Inverse discrete cosine transform

x = idct(y)
x = idct(y,n)

## Description

The inverse discrete cosine transform reconstructs a sequence from its discrete cosine transform (DCT) coefficients. The idct function is the inverse of the dct function.

x = idct(y) returns the inverse discrete cosine transform of y

$x\left(n\right)=\sum _{k=1}^{N}w\left(k\right)y\left(k\right)\mathrm{cos}\left(\frac{\pi \left(2n-1\right)\left(k-1\right)}{2N}\right)\text{ }n=1,2,\dots N$

where

$w\left(k\right)=\left\{\begin{array}{ll}\frac{1}{\sqrt{N}}\hfill & k=1\hfill \\ \sqrt{\frac{2}{N}}\hfill & 2\le k\le N\hfill \end{array}$

and N = length(x), which is the same as length(y). The series is indexed from n = 1 and k = 1 instead of the usual n = 0 and k = 0 because MATLAB® vectors run from 1 to N instead of from 0 to N-1.

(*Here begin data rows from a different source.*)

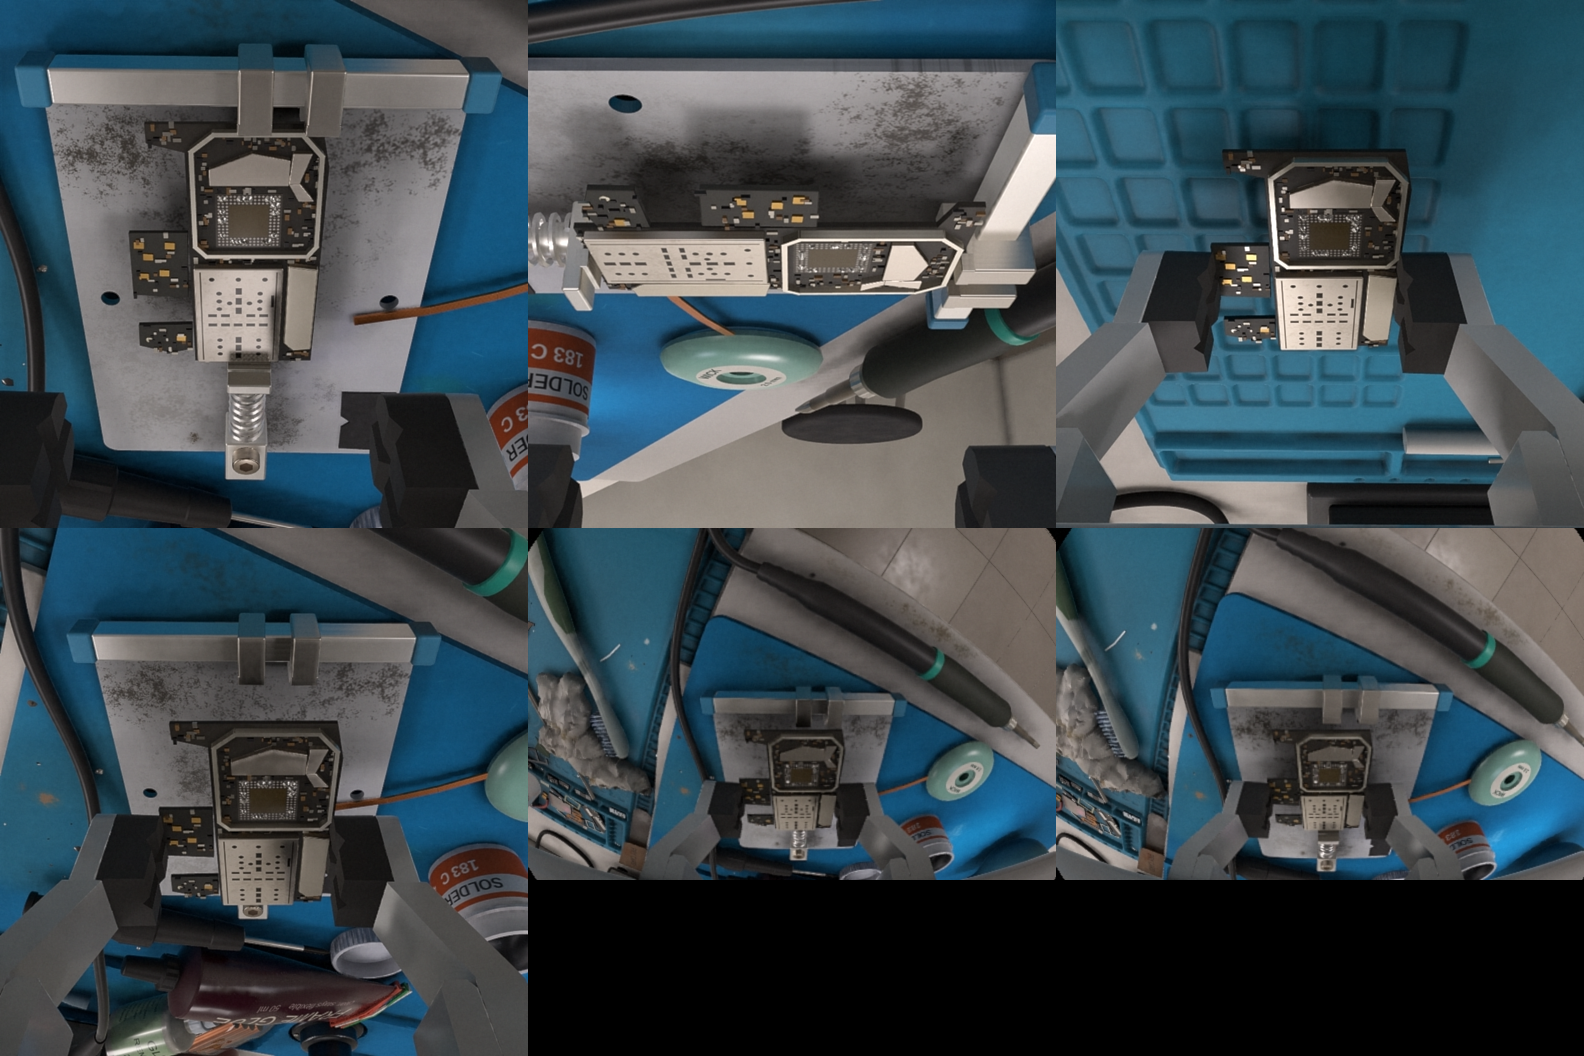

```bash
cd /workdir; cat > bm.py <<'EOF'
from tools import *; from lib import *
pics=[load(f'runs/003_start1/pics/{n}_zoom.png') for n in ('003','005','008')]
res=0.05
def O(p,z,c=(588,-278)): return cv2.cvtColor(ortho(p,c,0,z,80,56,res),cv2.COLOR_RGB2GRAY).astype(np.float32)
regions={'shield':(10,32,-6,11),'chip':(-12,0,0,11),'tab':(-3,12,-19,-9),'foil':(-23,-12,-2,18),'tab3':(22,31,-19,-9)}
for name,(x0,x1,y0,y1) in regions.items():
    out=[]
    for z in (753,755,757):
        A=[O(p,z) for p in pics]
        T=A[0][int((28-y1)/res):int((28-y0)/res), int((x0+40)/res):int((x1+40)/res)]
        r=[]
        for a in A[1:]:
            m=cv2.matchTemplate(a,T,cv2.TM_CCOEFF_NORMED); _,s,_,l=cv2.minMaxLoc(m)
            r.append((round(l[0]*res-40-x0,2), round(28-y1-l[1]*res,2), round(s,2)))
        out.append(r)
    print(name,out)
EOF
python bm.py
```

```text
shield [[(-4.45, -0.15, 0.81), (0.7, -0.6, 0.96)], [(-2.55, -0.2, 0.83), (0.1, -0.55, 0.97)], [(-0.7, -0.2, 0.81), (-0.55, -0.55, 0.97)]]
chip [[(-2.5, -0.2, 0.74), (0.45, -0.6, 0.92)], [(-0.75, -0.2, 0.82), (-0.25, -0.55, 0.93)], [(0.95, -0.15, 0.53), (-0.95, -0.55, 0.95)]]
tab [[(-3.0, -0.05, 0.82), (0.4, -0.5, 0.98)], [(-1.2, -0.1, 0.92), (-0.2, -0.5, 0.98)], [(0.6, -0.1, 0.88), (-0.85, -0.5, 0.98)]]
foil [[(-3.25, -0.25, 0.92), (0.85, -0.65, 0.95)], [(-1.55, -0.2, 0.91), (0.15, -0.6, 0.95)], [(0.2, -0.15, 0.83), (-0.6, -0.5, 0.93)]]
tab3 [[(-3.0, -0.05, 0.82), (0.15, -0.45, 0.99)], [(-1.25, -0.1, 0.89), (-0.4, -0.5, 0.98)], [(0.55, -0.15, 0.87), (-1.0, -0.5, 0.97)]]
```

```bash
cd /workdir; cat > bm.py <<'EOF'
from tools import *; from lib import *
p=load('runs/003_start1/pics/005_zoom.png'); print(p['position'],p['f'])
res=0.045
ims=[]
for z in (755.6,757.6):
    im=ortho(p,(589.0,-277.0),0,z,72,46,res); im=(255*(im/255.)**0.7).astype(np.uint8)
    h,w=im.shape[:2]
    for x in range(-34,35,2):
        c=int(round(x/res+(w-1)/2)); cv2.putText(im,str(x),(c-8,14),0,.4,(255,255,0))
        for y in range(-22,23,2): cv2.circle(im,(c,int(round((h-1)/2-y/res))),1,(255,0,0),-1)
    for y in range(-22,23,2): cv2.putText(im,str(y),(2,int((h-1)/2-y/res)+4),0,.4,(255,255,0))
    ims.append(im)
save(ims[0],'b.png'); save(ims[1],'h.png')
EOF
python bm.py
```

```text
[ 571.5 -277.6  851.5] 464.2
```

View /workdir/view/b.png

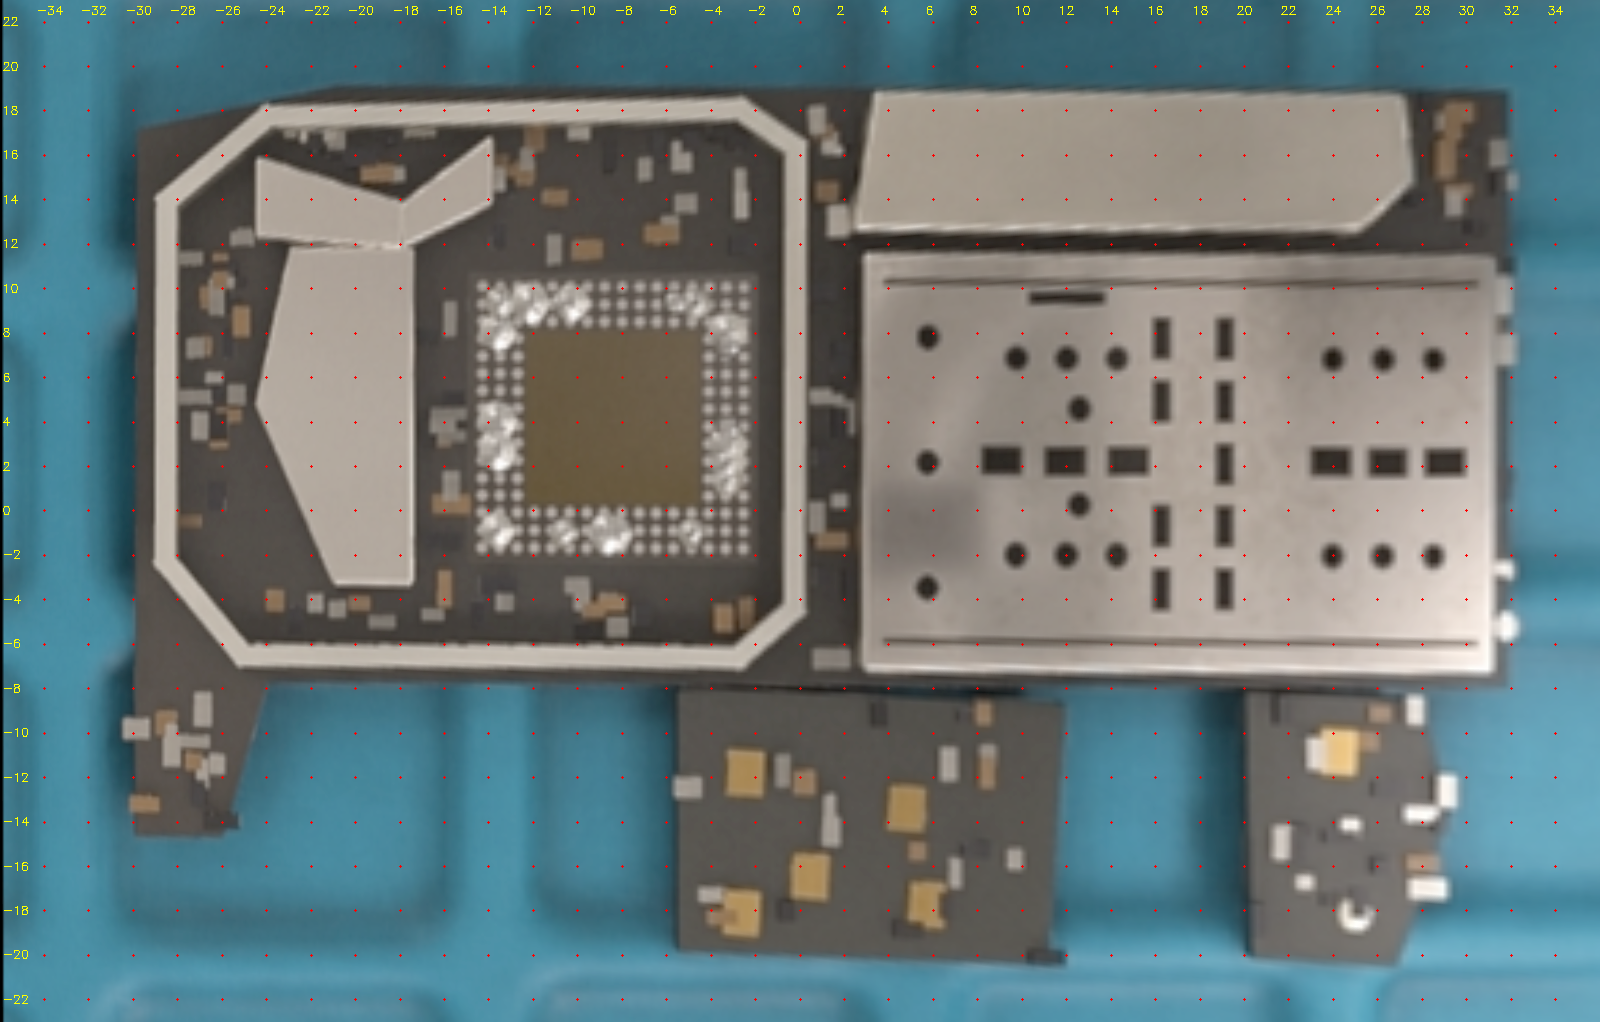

x = idct(y,n) appends zeros or truncates the vector y to length n before transforming.

If y is a matrix, idct transforms its columns.

## References

[1] Jain, A.K., Fundamentals of Digital Image Processing, Prentice-Hall, 1989.

[2] Pennebaker, W.B., and J.L. Mitchell, JPEG Still Image Data Compression Standard, Van Nostrand Reinhold, 1993, Chapter 4.